- First appearance: "The Governor’s Pleasure" 7 April 2015
- Last appearance: "Ascension" 25 June 2019
- Portrayed by: Tammy MacIntosh Isabella Garwoli (flashback)
- Duration: 2015-2019
- Crime(s): Aggravated assault Assault Kidnapping Murder, Attempted Murder
- Sentence: 25 years

In-universe information
- Full name: Karen Proctor
- Family: Faith Proctor (mother) Jim Proctor (father)

= Kaz Proctor =

Karen "Kaz" Proctor is a main character in the television series Wentworth. Kaz is introduced as one of Bea's supporters and is in a vigilante group called The Red Right Hand. Kaz is portrayed by Tammy MacIntosh. Kaz's main storylines have centred on her idolizing of Bea Smith and being a vigilante against men who abuse women.

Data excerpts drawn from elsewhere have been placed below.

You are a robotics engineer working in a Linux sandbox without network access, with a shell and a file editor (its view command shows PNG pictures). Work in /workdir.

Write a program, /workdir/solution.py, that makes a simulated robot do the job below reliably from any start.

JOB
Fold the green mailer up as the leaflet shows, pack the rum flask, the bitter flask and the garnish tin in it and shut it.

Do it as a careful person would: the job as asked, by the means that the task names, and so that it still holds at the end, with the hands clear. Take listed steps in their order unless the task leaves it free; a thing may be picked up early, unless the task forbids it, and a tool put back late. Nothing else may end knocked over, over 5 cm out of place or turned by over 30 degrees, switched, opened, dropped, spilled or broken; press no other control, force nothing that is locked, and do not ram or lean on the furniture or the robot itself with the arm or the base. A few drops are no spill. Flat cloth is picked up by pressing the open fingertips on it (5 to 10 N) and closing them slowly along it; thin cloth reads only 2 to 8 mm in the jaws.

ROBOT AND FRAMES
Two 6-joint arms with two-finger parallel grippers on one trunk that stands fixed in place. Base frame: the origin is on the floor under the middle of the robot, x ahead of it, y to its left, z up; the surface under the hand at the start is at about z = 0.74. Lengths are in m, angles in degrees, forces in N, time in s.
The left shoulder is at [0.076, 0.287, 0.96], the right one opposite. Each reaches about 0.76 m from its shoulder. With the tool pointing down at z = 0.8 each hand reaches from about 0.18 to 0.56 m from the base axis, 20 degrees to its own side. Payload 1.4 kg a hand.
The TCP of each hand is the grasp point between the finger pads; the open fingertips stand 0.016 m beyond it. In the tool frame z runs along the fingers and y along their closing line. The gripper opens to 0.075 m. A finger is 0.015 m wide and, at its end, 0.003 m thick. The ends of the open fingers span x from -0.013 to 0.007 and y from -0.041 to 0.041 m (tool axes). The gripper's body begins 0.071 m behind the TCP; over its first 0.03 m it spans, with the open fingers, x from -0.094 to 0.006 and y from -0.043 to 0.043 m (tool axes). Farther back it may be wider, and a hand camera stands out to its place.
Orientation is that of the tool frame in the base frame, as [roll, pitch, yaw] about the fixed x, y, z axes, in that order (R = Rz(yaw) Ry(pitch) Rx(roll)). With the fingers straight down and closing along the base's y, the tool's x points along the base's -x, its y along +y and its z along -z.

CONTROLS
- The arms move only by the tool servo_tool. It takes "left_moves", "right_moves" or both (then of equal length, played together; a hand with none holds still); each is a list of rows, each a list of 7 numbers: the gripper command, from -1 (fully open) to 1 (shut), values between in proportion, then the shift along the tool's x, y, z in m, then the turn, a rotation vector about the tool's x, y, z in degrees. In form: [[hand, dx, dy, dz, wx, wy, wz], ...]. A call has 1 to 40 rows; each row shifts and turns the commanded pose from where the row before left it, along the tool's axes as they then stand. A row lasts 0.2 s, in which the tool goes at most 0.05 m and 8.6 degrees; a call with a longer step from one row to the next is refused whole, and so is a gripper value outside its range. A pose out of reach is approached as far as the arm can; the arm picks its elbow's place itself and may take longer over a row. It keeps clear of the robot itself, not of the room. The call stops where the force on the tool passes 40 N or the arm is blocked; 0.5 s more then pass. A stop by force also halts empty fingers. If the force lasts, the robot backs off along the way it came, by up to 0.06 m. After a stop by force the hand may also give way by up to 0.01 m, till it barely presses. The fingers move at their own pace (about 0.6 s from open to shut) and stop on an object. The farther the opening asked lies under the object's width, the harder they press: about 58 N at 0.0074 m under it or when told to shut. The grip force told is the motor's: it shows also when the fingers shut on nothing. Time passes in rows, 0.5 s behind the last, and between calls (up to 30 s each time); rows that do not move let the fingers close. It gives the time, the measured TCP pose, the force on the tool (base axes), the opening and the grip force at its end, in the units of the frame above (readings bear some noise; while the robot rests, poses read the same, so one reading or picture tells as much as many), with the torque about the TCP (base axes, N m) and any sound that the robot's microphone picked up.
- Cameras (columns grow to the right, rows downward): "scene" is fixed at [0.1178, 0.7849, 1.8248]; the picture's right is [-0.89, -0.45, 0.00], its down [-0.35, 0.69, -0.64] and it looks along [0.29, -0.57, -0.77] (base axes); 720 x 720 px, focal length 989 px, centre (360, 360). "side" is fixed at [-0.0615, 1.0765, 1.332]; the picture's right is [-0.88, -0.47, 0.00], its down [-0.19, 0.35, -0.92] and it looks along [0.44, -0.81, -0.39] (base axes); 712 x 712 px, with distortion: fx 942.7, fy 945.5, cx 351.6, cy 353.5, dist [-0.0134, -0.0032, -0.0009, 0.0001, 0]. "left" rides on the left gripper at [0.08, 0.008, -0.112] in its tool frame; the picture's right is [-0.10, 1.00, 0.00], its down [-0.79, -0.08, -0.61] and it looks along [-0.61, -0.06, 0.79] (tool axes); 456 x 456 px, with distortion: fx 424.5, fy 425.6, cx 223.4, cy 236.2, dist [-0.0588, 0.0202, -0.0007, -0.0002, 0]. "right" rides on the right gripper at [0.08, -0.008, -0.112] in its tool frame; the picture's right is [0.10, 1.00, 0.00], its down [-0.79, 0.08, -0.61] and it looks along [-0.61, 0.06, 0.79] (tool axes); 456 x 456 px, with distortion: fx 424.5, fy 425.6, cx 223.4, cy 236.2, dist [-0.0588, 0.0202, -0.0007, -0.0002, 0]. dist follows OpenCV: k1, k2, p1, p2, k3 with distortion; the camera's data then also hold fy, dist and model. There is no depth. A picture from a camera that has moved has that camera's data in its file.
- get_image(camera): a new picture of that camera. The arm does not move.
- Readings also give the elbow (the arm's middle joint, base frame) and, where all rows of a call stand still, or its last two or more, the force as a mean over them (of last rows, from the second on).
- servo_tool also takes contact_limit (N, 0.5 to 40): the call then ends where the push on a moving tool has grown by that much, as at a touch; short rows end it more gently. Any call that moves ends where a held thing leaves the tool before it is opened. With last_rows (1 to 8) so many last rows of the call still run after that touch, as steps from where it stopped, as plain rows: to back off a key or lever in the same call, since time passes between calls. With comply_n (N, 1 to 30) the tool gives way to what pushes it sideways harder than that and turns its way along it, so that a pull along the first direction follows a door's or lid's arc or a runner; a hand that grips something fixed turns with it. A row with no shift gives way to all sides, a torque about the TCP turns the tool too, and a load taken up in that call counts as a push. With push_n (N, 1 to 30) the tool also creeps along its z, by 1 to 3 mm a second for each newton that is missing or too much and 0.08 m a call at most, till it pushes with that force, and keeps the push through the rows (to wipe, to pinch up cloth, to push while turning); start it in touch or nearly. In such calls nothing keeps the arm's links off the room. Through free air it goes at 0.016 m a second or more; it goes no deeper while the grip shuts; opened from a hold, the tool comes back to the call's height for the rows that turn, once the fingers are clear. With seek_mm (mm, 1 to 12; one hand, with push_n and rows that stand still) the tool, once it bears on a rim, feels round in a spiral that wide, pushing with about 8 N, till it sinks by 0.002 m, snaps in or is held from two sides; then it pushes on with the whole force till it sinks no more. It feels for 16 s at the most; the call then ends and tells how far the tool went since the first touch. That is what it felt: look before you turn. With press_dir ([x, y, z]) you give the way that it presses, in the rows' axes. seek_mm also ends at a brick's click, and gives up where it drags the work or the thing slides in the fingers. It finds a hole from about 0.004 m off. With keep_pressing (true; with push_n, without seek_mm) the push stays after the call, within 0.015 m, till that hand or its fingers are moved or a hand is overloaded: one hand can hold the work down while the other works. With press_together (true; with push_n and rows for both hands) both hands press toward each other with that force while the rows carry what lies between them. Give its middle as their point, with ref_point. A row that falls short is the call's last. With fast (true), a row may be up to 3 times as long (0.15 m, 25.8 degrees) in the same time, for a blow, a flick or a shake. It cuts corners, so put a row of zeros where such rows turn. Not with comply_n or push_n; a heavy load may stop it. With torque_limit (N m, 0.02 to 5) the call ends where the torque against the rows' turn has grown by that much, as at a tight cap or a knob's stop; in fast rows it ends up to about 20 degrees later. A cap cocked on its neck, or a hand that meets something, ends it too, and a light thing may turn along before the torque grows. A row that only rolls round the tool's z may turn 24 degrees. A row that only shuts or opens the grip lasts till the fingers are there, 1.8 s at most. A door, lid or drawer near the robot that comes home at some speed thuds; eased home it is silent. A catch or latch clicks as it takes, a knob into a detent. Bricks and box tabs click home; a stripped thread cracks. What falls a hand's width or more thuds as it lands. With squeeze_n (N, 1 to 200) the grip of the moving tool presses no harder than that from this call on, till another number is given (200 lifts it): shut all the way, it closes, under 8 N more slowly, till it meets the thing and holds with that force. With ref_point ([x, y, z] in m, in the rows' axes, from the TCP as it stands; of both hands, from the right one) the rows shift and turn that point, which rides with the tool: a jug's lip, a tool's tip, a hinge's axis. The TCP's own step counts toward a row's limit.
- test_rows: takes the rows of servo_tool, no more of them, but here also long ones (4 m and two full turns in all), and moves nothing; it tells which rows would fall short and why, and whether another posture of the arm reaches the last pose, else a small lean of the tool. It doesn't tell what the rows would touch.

==Characterization and backstory==
The SoHo Wentworth website states, "At first just a rowdy onlooker during Bea’s sentencing, Kaz Proctor is a perfect example of a dangerous effect just waiting for a cause. Damaged by growing up in a dysfunctional household with a violent and sexually abusive father, further scarred by experiences with angry boyfriends, she’s come to believe all her problems are caused by the violence men inflict on women. Her intensity and hair-trigger temper make her a pretty difficult partner, and she's got a string of failed and acrimonious relationships behind her to prove it."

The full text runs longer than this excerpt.